CAROLINE CULOT You could call it taking a belated gap-year. Because when Anna Cottrell retired as a teacher, she decided to take a break from her husband and family in Norfolk and pursue her dream of going on an adventure in Africa.

CAROLINE CULOT

You could call it taking a belated gap-year. Because when Anna Cottrell, 61, retired as a teacher, she decided to take a break from her husband and family in Norfolk and pursue her dream of going on an adventure in Africa.

Mrs Cottrell, a former French teacher at Flegg High School at Martham, near Yarmouth, decided that gardening and going to WI meetings in her retirement was not for her - so she looked up volunteer work on the Internet and found herself on a three month trip of a lifetime to Ghana.

Her experience took her to the town of Klikor, in the Ketu district of south-east Ghana, and to a nearby village where she met a fetishist chief and his vestal virgins and agreed to help save a dying African tradition.

Mrs Cottrell, from Brundall, went to Ghana armed with traditional stories such as Cinderella and Goldilocks, which she told to local school children but she never imagined that she would discover an age-old tradition of African story-telling.

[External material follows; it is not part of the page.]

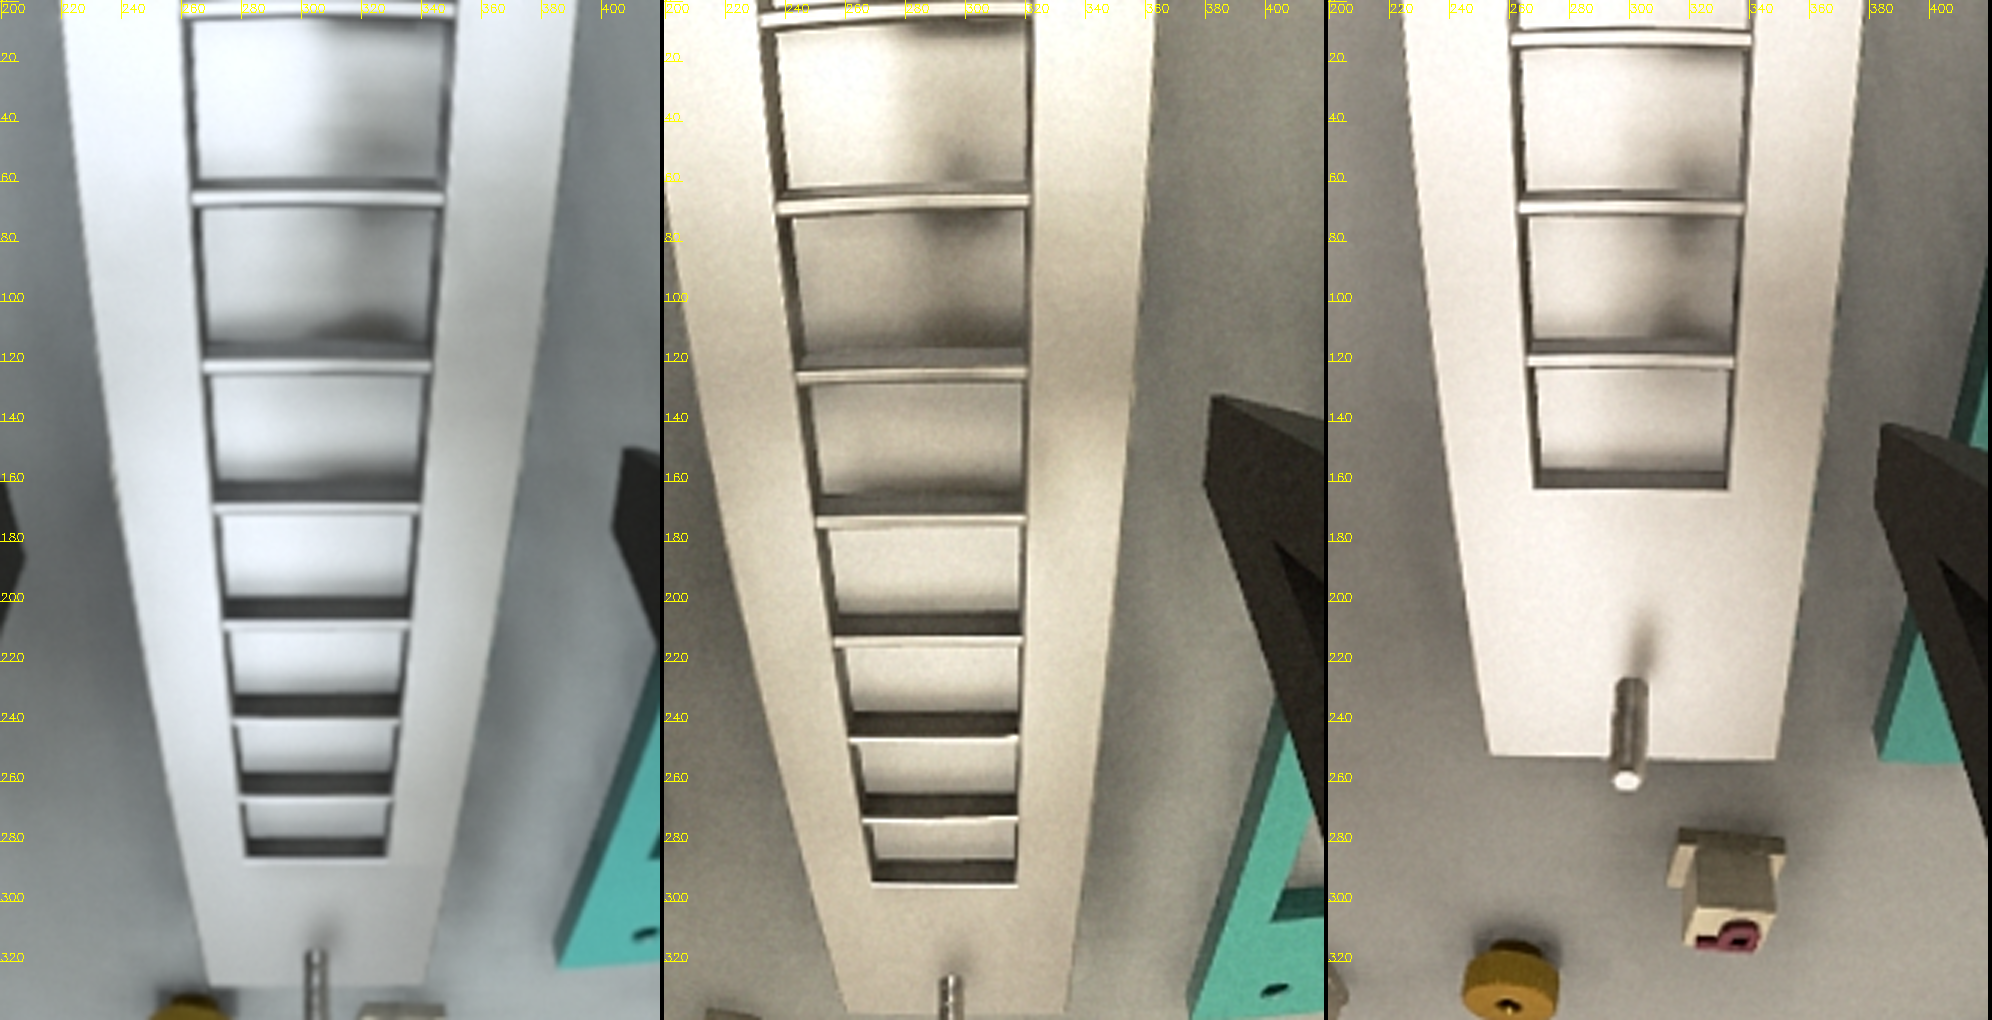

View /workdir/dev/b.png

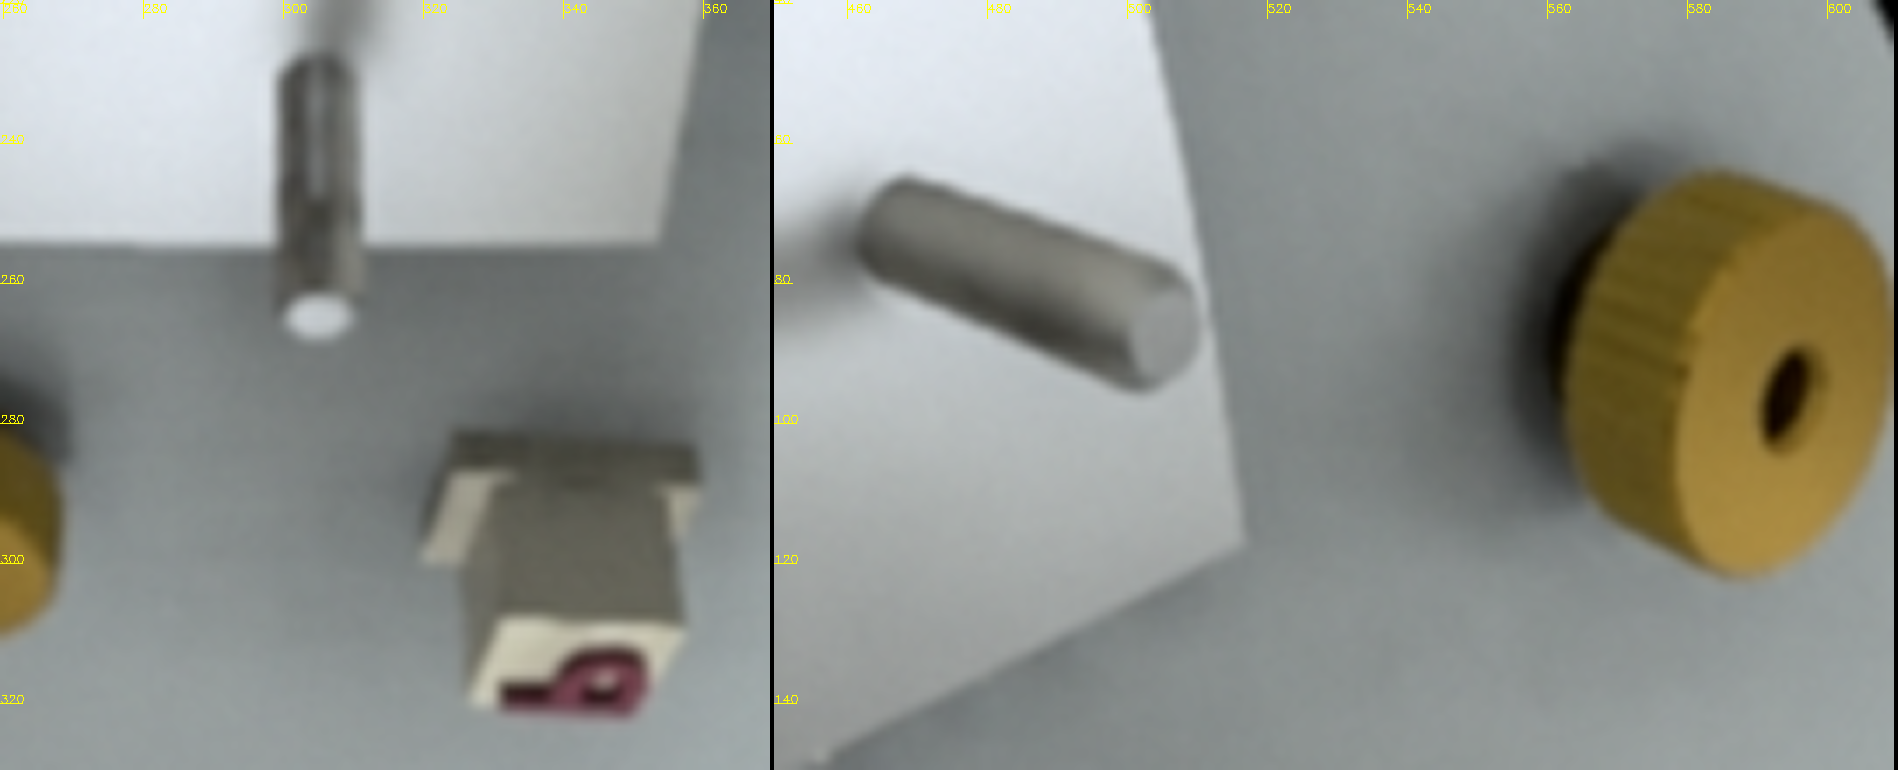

She befriended a group of story-tellers who regularly recounted tales in the moonlight to children after they had done their chores. These stories had been re-told for generations but never ever written down.

Mrs Cottrell recorded the stories and had them translated into English to bring back to Norfolk. But more importantly, she also helped record the stories in the native Ewe language in the hope that the tales could be made available to people who lived far away.

“It is thought to be the first time these ancient stories have ever been recorded and I wanted to help keep alive the tradition of story telling in Africa,” said Mrs Cottrell.

A retired headteacher Togbi Kumassah took Mrs Cottrell to a village chief for permission to do the recording. In the village, rituals were performed including vestal virgins being kept as the property of a shrine, but Mrs Cottrell said she had no qualms about the meeting.

“He was a very cultured man and we met in a basic, brick built house. He pulled out this bottle of white French wine but had no corkscrew - so it was passed round with everyone trying to open it.

“Eventually someone did and then a huge tumbler was passed to me and I thought - how much do I put in, what is acceptable and then I thought it's only 10.30 in the morning.”

After being granted permission to record the stories, she then listened for over an hour while the group recounted about six different tales which have been translated to be titled The Catfish and the Birds, the Elephant and the Tortoise, the Goat Farmer and the Thief, Gosevide the Hunter and Zomanagh the Rich man and the Spider. The group of narrators, eight men and one woman, also used handmade instruments to accompany their tales.

Each of the tales has a moral and is aimed at teaching people about what is acceptable behaviour in their own community.

After recently returning from Ghana, Mrs Cottrell is now hoping to tell the stories to local school children or use them as part of a project for secondary schools as well return to Klikor and help Mr Kumassah circulate the taped stories.